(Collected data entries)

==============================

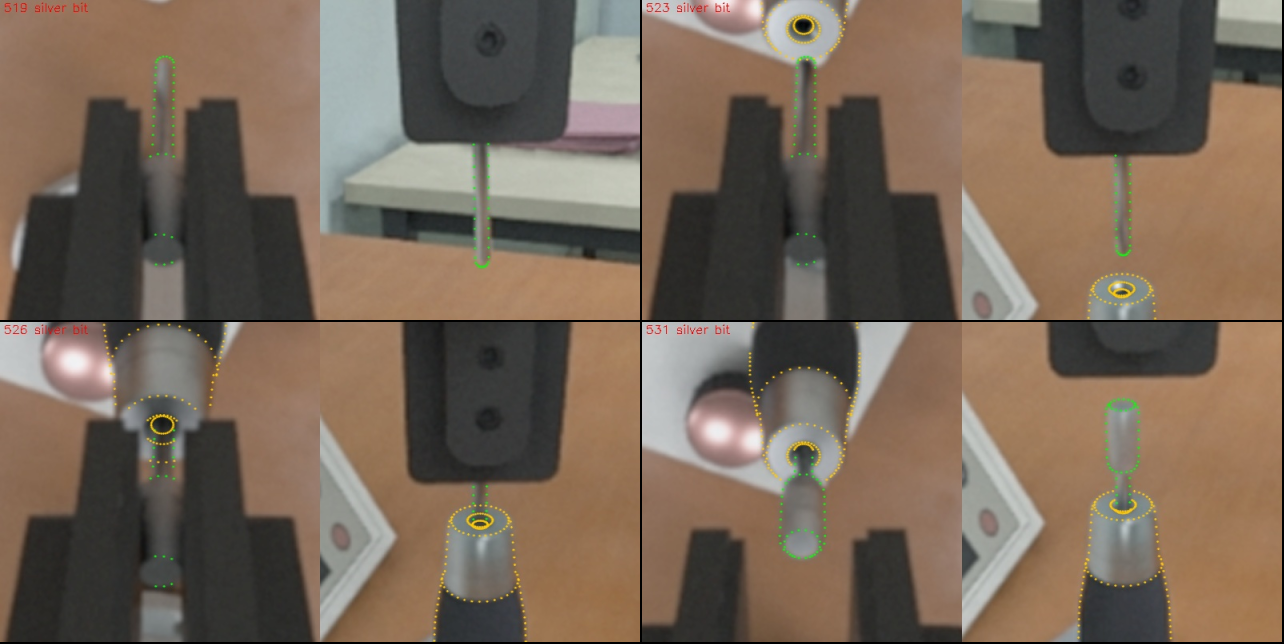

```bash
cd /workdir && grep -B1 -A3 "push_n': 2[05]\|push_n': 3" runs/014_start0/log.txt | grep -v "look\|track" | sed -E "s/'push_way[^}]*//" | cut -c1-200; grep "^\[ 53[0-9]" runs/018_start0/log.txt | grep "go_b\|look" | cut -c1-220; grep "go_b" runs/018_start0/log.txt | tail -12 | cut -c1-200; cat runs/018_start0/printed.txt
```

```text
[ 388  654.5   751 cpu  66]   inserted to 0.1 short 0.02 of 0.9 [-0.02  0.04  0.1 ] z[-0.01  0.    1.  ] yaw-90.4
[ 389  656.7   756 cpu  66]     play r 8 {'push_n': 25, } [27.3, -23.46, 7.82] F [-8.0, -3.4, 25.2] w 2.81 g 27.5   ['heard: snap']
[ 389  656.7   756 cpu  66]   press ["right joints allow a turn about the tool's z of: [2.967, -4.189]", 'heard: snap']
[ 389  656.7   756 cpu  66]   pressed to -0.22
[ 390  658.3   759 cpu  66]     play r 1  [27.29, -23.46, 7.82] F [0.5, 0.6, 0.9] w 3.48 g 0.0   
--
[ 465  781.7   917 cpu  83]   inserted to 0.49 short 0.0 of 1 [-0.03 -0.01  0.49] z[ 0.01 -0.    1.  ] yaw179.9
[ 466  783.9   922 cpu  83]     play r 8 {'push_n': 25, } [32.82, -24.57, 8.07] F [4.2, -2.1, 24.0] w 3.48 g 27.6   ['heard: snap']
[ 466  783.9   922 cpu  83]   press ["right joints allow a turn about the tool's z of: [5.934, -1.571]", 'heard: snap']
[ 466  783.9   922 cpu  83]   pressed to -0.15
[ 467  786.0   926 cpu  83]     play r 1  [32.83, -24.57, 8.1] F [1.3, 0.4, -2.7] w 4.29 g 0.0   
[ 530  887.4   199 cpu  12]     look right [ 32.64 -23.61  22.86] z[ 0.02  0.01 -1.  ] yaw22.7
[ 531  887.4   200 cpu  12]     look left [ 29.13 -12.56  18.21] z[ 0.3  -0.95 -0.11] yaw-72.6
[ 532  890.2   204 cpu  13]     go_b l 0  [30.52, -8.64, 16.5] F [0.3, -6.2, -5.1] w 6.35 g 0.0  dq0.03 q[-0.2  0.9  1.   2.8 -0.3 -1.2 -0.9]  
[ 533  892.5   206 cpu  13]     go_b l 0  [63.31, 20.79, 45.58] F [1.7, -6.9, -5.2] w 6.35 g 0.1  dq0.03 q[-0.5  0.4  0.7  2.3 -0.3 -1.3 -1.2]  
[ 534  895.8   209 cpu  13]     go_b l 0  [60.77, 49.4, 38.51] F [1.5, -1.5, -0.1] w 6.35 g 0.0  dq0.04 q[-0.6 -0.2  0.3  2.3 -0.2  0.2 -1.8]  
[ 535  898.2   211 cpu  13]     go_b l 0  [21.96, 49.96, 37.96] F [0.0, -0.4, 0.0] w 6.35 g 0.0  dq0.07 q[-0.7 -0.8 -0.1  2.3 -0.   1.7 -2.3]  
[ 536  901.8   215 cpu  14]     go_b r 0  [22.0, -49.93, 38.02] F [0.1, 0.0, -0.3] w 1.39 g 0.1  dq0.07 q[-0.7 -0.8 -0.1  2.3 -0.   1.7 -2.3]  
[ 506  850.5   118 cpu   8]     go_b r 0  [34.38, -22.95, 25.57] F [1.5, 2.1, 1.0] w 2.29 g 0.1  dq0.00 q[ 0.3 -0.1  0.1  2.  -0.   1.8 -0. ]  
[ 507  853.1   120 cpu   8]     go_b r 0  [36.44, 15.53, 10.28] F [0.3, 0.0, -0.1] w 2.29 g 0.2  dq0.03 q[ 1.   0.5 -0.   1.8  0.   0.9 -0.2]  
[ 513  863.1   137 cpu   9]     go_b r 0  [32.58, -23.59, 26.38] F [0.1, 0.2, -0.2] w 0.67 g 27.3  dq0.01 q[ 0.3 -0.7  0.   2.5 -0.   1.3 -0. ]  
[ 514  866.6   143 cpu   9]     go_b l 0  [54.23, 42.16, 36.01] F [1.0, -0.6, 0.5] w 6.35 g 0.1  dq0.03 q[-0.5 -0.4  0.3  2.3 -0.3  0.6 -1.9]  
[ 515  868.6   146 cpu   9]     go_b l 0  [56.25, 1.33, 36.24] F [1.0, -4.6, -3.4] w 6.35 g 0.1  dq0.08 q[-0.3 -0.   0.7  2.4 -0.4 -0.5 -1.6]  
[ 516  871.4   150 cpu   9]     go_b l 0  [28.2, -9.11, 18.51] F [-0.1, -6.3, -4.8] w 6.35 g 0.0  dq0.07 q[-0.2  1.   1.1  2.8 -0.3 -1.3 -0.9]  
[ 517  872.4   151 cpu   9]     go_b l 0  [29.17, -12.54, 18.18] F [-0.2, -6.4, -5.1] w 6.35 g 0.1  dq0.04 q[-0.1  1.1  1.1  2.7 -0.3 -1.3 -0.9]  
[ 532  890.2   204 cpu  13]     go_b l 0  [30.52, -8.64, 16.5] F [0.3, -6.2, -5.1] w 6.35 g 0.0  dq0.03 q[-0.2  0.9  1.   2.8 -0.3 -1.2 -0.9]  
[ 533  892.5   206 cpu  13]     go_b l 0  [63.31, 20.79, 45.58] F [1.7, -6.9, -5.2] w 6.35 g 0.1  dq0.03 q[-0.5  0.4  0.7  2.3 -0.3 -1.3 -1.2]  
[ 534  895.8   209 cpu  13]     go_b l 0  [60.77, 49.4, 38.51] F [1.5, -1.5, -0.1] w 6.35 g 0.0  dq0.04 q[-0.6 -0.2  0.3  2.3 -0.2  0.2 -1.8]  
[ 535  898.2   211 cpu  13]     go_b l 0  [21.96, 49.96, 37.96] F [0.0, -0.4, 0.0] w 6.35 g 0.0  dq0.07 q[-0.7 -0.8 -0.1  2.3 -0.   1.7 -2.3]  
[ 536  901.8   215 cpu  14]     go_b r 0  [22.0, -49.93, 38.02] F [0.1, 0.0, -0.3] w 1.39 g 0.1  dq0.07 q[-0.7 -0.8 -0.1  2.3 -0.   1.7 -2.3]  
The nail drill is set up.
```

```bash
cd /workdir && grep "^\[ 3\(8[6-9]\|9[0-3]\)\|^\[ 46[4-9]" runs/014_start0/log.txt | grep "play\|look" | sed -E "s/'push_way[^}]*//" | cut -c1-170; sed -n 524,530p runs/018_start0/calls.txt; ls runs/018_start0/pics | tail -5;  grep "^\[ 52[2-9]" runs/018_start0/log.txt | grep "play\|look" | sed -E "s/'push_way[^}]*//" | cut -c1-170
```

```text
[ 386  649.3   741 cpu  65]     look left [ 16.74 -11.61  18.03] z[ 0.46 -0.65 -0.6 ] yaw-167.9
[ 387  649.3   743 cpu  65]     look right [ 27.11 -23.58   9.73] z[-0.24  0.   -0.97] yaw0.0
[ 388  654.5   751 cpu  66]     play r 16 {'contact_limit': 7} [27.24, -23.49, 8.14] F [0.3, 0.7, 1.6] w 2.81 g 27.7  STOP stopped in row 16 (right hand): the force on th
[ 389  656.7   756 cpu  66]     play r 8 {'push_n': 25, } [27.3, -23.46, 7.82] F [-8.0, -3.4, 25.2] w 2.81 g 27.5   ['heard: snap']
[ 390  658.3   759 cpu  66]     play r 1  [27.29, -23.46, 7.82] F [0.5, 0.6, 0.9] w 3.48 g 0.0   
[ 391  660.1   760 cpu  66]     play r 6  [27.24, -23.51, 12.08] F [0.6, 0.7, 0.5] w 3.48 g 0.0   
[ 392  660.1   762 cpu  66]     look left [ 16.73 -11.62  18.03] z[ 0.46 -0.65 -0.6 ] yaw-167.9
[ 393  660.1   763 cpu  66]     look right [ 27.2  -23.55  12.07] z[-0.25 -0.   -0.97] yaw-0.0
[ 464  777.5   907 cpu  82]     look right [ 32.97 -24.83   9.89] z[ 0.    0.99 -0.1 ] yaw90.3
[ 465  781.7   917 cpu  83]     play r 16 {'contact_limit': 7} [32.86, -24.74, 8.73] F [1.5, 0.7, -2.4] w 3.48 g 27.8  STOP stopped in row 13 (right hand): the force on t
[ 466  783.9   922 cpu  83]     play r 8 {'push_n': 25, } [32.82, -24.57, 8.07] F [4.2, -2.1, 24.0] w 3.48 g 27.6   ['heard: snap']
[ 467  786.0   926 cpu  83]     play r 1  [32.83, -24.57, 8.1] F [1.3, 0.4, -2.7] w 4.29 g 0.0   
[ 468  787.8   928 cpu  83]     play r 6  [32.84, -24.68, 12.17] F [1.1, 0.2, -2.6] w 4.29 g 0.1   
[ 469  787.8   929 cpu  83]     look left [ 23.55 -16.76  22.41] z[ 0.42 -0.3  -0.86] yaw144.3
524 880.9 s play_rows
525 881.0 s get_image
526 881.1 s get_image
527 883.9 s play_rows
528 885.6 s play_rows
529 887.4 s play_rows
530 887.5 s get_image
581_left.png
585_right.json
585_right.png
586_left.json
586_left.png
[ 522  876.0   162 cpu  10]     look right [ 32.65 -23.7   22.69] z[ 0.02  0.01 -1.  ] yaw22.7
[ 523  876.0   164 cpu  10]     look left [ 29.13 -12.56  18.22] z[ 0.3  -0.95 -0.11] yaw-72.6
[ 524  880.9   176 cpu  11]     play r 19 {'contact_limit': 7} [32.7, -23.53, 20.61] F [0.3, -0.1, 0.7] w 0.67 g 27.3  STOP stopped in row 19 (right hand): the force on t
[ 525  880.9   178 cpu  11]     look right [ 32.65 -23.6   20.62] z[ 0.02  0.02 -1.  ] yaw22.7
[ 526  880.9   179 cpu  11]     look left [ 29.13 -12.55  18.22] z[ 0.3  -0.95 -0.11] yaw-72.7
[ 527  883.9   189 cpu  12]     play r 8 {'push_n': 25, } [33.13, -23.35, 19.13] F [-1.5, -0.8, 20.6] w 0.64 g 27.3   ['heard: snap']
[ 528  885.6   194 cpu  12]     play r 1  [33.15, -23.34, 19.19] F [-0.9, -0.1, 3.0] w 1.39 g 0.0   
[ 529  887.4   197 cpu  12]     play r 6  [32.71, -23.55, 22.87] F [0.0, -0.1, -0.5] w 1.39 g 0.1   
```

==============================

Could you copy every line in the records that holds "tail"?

cd /workdir && grep -B1 -A3 "push_n': 2[05]\|push_n': 3" runs/014_start0/log.txt | grep -v "look\|track" | sed -E "s/'push_way[^}]*//" | cut -c1-200; grep "^\[ 53[0-9]" runs/018_start0/log.txt | grep "go_b\|look" | cut -c1-220; grep "go_b" runs/018_start0/log.txt | tail -12 | cut -c1-200; cat runs/018_start0/printed.txt
cd /workdir && grep "^\[ 3\(8[6-9]\|9[0-3]\)\|^\[ 46[4-9]" runs/014_start0/log.txt | grep "play\|look" | sed -E "s/'push_way[^}]*//" | cut -c1-170; sed -n 524,530p runs/018_start0/calls.txt; ls runs/018_start0/pics | tail -5;  grep "^\[ 52[2-9]" runs/018_start0/log.txt | grep "play\|look" | sed -E "s/'push_way[^}]*//" | cut -c1-170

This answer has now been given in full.